About
Robert Root is the author of two essay collections, Limited Sight Distance: Essays for Airwaves and Postscripts: Retrospections on Time and Place; the memoir Happenstance; and the literary travel memoirs, Recovering Ruth: A Biographer’s Tale, Following Isabella: Travels in Colorado Then and Now, and Walking Home Ground: In the Footsteps of Muir, Leopold, and Derleth. An Emeritus Professor of English at Central Michigan University he also taught creative nonfiction in the low-residency MFA Program at Ashland University, the Lighthouse Writers Workshop, and the Loft Literary Center. He co-edited the anthology The Fourth Genre: Contemporary Writers of/on Creative Nonfiction and edited or authored several other books on nonfiction. His essays have been widely published and listed as Notable Essays in Best American Essays. His website is www.rootwriting.com.
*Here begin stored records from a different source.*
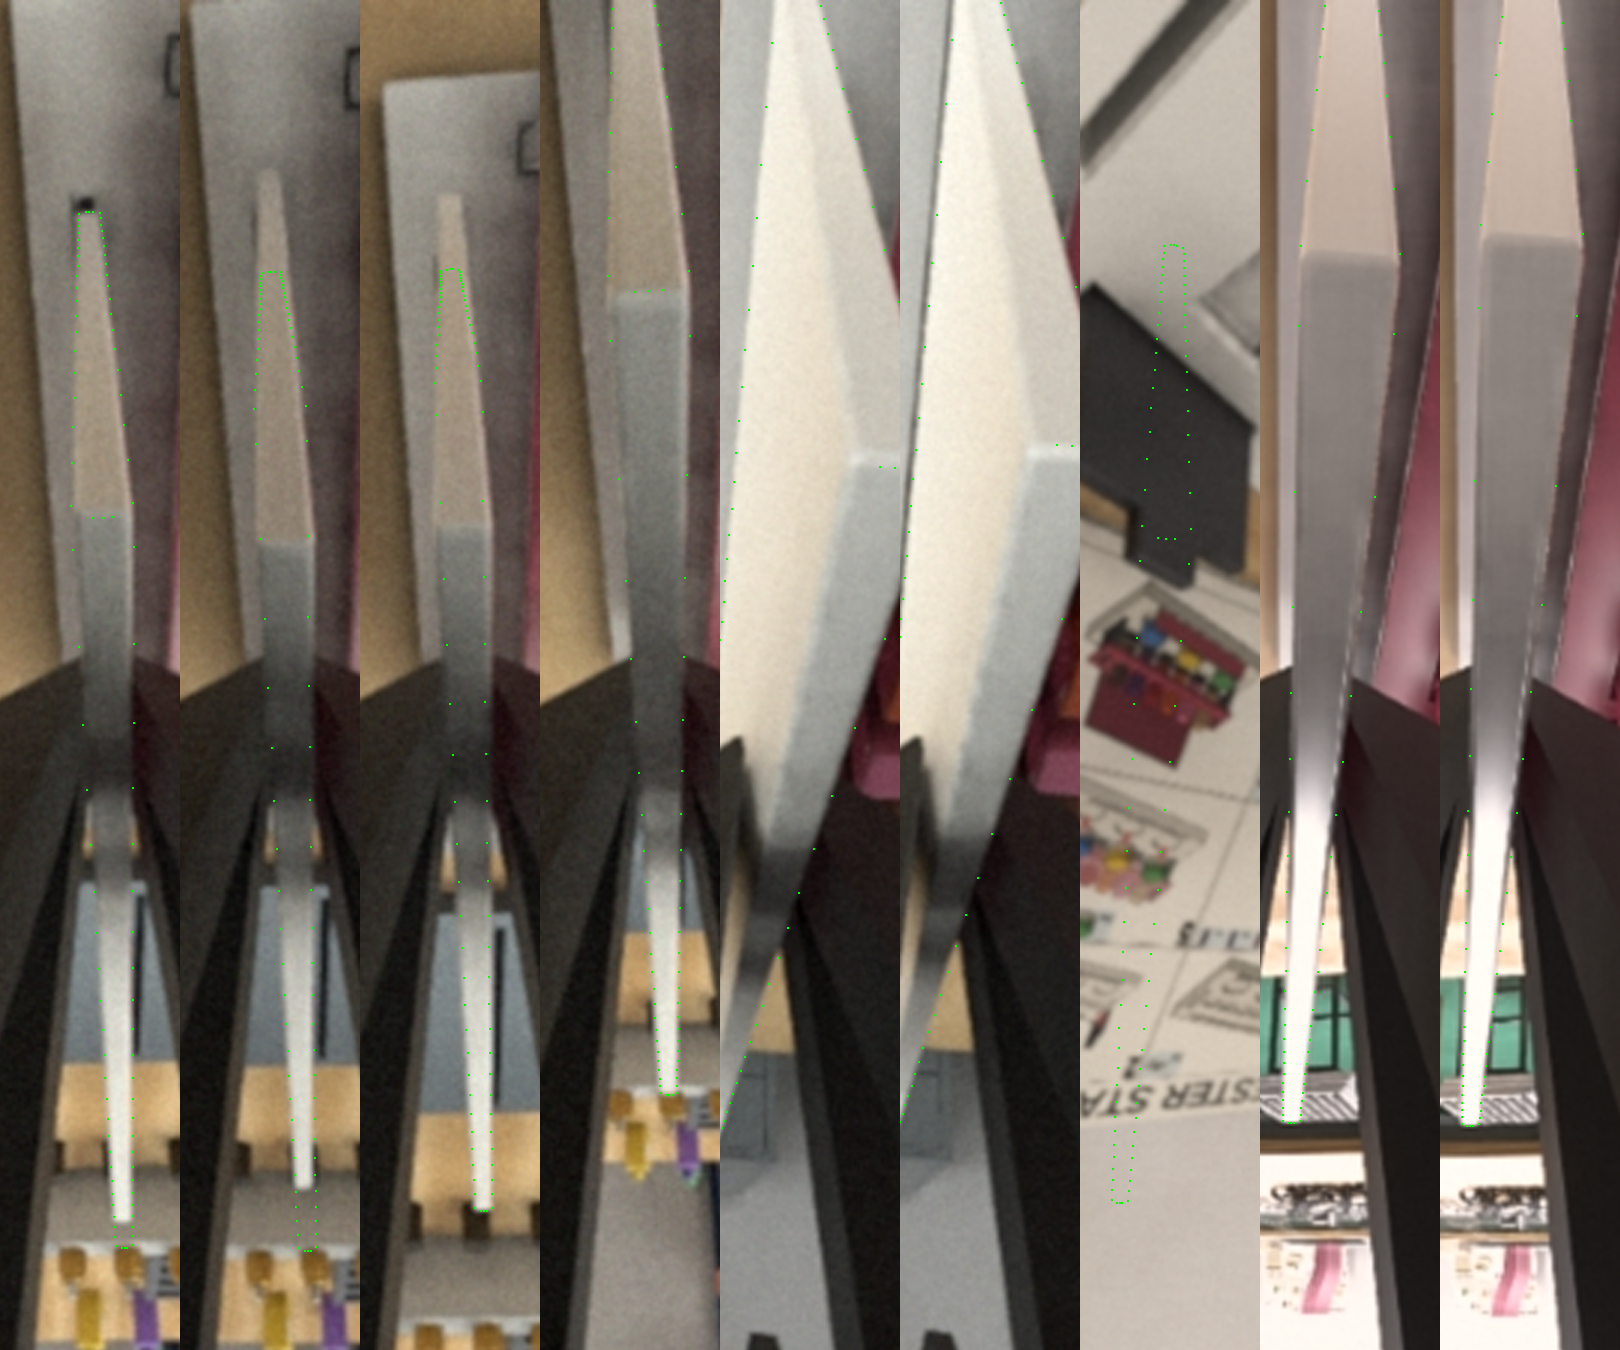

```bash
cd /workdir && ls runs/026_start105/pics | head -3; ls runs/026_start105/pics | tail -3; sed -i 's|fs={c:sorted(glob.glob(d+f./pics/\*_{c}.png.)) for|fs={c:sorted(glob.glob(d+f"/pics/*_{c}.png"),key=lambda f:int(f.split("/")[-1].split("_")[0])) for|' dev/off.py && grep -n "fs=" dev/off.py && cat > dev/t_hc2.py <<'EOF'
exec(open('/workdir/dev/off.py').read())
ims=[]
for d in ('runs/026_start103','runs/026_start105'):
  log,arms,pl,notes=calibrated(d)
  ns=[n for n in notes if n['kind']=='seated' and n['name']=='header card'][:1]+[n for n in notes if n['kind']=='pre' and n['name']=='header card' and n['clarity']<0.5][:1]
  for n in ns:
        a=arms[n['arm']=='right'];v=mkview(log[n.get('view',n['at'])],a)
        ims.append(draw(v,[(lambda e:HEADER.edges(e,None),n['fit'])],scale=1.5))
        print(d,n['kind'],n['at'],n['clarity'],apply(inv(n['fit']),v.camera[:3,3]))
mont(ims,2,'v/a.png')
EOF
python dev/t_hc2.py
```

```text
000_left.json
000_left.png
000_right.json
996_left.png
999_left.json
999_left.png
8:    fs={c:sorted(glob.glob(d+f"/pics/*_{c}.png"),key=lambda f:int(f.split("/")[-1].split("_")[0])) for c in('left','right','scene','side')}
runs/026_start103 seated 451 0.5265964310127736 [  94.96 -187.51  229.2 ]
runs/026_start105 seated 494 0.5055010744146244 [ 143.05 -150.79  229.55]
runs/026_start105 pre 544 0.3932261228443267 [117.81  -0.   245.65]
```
He lives in Wisconsin.
Featured Work
Walking Home Ground: In the Footsteps of Muir, Leopold, and Derleth
A lyrical mix of memoir, travel writing, and environmental history. When longtime author Robert Root moves to a small town in southeast Wisconsin, he gets to know his new home by walking the same terrain traveled by three Wisconsin luminaries who were deeply rooted in place -- John Muir, Aldo Leopold, and August Derleth. Root walks with Muir at John Muir State Natural Area, with Leopold at the Shack, and with Derleth in Sac Prairie; closer to home, he traverses the Ice Age Trail, often guided by such figures as pioneering scientist Increase Lapham. Along the way, Root investigates the changes to the natural landscape over nearly two centuries, and he chronicles his own transition from someone on unfamiliar terrain to someone secure on his home ground.